Britten Sinfonia MacMillan

Britten
Prelude and Fugue, Op.29
MacMillan
Piano Concerto No.2
Pärt
Cantus in memoriam Benjamin Britten
Bartók
Music for Strings, Percussion and Celeste

Joanna MacGregor (piano)

Britten Sinfonia
James MacMillan


Reviewed by: Richard Whitehouse

Reviewed: 8 November, 2004
Venue: Queen Elizabeth Hall, London

For inclusive and innovative programming there can be few chamber orchestras to touch the Britten Sinfonia, and this concert demonstrated its strength in depth with three string-based classics, together with a new work by a regular collaborators – James MacMillan.

His Second Piano Concerto (2004) has had an unusual genesis – originating in a fantasy for strings, Cumnock Fair, that was taken up by New York City Ballet. On the urging of choreographer Christopher Wheeldon, MacMillan added two further sections, creating a broadly fast-slow-fast succession which – with its concertante role for piano – effectively adds up to a concerto. And, as with other of this composer’s large-scale pieces, various precedents are perceptibly at work – not least Schnittke in the constant cross-cutting between material of widely-varied content and expression, not to mention the way in which piano often seems to merge into, only to burst out of, amorphously-shaded string textures (the Russian’s Concerto for Piano and Strings providing a direct model in this respect).

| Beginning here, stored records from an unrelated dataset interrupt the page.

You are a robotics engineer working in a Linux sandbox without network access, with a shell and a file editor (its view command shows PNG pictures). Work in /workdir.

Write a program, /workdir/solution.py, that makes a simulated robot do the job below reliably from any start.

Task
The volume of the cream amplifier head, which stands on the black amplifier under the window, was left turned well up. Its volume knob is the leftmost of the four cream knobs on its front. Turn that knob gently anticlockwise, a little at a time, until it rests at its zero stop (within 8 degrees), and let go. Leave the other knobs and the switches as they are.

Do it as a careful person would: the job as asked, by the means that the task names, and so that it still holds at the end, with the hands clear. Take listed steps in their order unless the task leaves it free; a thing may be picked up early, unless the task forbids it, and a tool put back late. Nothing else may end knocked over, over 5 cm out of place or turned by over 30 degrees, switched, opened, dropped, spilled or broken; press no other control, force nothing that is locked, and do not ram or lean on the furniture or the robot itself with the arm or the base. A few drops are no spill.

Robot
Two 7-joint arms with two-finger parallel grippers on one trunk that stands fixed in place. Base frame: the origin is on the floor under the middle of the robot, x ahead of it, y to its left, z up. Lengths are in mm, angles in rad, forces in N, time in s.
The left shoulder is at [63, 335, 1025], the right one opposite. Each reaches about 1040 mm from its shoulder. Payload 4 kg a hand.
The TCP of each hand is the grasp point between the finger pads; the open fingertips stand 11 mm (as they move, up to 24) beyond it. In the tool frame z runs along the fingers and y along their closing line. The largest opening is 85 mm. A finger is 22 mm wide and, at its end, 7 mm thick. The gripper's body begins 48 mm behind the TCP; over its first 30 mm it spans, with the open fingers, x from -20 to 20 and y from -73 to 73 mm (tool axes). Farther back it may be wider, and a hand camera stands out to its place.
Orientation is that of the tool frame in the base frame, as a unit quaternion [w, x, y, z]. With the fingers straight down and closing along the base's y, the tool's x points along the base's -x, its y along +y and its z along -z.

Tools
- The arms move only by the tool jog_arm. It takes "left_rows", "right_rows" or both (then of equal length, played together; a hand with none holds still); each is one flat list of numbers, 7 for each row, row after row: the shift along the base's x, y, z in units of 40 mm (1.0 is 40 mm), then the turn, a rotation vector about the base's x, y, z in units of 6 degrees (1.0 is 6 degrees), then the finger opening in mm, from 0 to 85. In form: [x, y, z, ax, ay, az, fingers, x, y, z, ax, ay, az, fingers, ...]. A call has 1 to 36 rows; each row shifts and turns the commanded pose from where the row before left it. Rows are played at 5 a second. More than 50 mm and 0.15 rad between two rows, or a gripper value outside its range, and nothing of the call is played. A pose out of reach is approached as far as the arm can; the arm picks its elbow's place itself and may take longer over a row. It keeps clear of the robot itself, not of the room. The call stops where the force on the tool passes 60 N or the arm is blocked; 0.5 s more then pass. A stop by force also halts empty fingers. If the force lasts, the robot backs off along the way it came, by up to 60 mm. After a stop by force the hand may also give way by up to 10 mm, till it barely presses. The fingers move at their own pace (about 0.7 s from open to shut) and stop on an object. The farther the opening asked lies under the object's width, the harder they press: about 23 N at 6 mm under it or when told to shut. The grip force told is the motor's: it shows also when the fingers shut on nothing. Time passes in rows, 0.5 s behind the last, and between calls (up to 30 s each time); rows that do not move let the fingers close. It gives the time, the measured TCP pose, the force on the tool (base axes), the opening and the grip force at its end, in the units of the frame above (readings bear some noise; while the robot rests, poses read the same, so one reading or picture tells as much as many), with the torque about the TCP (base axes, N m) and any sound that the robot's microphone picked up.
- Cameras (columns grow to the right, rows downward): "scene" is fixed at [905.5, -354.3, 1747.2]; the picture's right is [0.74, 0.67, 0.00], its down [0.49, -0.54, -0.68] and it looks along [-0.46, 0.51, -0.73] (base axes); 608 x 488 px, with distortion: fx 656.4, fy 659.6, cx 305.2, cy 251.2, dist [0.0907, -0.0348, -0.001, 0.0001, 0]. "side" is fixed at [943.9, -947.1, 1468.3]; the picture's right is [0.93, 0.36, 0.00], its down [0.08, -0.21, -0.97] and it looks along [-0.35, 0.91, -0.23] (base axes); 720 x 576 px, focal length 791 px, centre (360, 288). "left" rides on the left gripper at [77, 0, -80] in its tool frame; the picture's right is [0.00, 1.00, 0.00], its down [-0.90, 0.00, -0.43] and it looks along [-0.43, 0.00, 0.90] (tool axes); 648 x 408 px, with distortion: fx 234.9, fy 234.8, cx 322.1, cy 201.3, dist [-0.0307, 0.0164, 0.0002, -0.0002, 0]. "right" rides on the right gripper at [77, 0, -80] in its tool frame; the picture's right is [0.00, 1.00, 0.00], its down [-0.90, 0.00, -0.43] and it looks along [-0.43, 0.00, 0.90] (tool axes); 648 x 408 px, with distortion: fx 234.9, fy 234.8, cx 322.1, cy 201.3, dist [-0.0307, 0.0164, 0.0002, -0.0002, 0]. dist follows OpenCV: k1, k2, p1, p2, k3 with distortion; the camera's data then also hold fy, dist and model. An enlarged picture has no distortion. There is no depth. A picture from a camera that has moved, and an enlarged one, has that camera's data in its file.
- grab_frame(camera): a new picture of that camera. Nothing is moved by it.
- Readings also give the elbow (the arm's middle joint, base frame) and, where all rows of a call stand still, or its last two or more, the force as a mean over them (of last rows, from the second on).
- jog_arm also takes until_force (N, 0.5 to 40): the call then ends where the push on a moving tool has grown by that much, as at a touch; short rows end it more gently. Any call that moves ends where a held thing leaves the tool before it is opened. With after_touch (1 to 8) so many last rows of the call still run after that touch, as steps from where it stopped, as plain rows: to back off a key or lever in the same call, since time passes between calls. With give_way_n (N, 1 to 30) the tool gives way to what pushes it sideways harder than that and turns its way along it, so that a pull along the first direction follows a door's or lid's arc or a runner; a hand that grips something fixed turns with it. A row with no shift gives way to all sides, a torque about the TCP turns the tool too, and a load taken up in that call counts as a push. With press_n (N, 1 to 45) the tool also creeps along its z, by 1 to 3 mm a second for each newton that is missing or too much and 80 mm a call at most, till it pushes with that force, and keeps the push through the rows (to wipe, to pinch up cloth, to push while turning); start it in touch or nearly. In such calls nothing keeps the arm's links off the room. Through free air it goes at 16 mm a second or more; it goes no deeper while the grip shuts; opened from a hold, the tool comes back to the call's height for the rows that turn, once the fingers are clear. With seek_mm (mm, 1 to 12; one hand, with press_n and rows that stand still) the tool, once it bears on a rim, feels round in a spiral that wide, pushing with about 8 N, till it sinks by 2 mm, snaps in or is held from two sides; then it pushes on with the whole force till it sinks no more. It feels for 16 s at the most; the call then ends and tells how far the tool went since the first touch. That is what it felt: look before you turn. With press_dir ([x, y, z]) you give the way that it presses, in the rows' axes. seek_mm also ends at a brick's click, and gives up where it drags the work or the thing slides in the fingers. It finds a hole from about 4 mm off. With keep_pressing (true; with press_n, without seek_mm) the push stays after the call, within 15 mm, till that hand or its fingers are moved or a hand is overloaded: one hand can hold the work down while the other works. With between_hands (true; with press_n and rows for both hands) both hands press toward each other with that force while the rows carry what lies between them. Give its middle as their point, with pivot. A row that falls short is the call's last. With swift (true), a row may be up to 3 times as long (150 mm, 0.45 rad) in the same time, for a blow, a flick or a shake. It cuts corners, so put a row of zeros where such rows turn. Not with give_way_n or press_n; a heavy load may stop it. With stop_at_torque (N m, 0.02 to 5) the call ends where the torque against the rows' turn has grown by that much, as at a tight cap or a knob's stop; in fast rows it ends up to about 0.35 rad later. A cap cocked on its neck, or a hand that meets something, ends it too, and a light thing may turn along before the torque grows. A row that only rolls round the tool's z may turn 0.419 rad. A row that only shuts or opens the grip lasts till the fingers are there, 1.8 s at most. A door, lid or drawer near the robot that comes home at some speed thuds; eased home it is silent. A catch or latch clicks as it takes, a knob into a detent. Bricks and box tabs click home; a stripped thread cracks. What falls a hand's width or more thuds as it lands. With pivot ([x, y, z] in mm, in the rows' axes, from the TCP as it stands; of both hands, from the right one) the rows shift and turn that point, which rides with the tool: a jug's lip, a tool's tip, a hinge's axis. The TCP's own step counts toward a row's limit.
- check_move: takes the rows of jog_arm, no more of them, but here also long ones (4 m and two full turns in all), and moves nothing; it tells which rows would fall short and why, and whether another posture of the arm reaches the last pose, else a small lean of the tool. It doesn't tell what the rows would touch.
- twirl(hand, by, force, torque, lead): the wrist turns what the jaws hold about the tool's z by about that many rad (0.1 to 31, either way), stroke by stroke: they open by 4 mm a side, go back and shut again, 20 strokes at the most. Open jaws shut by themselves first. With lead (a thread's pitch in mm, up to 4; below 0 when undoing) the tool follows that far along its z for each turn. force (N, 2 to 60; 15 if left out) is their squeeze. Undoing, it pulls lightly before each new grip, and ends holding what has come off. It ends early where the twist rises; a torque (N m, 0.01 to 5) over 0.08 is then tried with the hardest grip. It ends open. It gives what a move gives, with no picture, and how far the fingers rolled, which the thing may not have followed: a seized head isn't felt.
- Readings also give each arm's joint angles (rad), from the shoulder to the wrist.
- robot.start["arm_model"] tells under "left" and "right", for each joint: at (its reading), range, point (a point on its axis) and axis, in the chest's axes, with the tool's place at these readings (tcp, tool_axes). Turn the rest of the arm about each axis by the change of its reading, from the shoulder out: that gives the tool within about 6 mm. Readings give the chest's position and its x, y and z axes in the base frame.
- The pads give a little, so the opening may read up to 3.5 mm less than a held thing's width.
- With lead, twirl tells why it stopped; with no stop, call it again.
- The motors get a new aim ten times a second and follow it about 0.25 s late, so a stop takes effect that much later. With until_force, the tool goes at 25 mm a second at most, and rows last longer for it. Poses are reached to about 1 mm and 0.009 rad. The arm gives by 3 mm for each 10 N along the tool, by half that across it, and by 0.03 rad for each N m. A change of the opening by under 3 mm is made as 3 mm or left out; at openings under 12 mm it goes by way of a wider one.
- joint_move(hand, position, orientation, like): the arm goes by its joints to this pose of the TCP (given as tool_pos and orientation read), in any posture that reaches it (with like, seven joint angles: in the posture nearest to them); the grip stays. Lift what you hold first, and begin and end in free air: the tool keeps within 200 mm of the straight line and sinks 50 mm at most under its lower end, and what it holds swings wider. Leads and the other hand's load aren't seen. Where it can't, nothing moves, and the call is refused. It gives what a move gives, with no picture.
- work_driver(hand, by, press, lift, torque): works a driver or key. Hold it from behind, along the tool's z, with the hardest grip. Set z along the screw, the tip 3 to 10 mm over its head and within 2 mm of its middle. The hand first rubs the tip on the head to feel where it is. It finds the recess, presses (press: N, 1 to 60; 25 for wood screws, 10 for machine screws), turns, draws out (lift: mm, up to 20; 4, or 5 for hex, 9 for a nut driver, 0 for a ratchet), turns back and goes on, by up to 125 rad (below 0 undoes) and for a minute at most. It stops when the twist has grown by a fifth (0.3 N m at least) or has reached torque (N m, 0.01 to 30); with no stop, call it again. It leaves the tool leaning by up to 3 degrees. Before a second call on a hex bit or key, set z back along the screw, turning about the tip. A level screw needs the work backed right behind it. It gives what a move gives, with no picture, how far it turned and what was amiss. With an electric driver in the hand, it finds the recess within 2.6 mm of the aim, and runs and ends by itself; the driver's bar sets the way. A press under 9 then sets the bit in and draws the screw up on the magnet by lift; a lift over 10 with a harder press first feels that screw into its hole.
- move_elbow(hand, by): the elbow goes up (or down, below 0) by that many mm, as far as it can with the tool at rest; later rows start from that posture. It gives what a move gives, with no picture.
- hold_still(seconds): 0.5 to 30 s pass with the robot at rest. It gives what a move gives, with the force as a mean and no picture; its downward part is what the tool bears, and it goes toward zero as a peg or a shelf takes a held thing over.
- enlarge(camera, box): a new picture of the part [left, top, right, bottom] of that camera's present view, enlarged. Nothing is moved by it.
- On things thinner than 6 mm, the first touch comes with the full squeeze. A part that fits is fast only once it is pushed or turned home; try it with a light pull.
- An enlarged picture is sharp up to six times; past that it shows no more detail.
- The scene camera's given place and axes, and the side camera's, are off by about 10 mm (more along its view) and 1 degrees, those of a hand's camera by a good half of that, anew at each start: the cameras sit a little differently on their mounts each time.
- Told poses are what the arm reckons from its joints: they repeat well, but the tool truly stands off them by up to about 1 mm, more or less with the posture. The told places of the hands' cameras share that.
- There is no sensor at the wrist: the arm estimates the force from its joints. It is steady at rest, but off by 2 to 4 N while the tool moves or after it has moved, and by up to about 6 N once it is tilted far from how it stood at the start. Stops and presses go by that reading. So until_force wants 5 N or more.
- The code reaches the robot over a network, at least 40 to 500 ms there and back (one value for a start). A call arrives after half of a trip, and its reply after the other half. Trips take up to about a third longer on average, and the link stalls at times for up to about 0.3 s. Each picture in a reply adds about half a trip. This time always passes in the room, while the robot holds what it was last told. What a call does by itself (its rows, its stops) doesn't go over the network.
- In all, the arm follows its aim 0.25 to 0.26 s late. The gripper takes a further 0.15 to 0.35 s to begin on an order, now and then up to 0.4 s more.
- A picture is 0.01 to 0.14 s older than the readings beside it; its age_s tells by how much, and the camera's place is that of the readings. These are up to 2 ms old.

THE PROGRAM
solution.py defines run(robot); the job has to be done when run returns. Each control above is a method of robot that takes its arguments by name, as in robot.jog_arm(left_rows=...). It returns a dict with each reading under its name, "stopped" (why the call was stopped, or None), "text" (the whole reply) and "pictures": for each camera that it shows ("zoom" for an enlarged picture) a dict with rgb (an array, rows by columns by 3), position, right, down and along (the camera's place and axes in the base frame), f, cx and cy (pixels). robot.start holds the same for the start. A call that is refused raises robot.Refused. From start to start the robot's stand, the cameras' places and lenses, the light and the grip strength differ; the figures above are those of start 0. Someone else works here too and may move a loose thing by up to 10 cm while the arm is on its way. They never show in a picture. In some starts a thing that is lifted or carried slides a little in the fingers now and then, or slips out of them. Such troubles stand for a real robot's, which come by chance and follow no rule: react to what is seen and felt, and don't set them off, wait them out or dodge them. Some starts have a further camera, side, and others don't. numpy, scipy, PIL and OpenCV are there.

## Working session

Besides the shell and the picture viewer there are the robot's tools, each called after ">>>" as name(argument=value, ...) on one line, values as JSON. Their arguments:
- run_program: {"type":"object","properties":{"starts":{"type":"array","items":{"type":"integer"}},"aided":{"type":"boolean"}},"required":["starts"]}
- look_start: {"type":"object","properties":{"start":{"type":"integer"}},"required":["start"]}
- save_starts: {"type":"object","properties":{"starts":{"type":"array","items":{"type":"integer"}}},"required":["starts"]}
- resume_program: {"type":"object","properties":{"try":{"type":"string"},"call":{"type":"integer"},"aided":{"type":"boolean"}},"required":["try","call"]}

The progress of ‘Cumnock Fair’ is of an increasingly febrile medley of dance tunes where the initially boisterous mood becomes brutalised and hectoring. The central ‘Shambards’ movement promises something more consoling, if elegiac, that is in turn undermined by more aggressive ideas – then a rhetorical motif for piano presages the ‘Shamnation’ finale, a sort of reel-fantasy in which the ever-more vicious interplay of soloist and strings is curtailed by a frenzied cadenza, before the final collapse into a seemingly expressive void. All of which suggests a powerful, unsettling listen – which it would be had MacMillan exercised his stock of emotional clichés with greater imaginative resource. Instead, what is likely visceral and engrossing when choreographed feels disconcertingly threadbare when listened to as music. Joanna MacGregor played with her usual combination of discipline and abandon, clearly relishing her opportunity to become a tabor player in the finale: what a pity she was not given something intrinsically more worthwhile on which to focus her commitment.

As part of his conducting activities with the BBC Philharmonic, MacMillan has been building a varied portfolio of works across the classical spectrum. He opened this concert with an account of Britten’s Prelude and Fugue that was soundly paced, if a little lacking in cumulative intensity as the Fugue’s contrapuntal strands merge into their soulful apotheosis. Arvo Pärt’s indelible Cantus exerted much of its mesmeric force, though a larger number of strings – particularly cellos and basses – is needed for the final descent to the tonic chord to achieve its full gravitas.

One could say much the same about Bartók’s Music for Strings, Percussion and Celeste – though, as an interpretation, this had much to commend it. MacMillan paced the slower movements so that their spatially-unfolding polyphony was never at the expense of an underlying momentum, while the even-numbered ones had the exuberance characteristic of mature Bartók. Only in the second movement’s coda did MacMillan seem unsure of how to channel the subtle intermingling of chromatic and diatonic elements towards a decisive conclusion: otherwise – with sterling contributions from such ‘extras’ as pianist Huw Watkins and timpanist Charles Fulbrook – this was a confident performance, emphasising the rigour of Bartók’s masterpiece with no inhibitionor self-consciousness. Would that one could say the same of MacMillan’s own music on this occasion.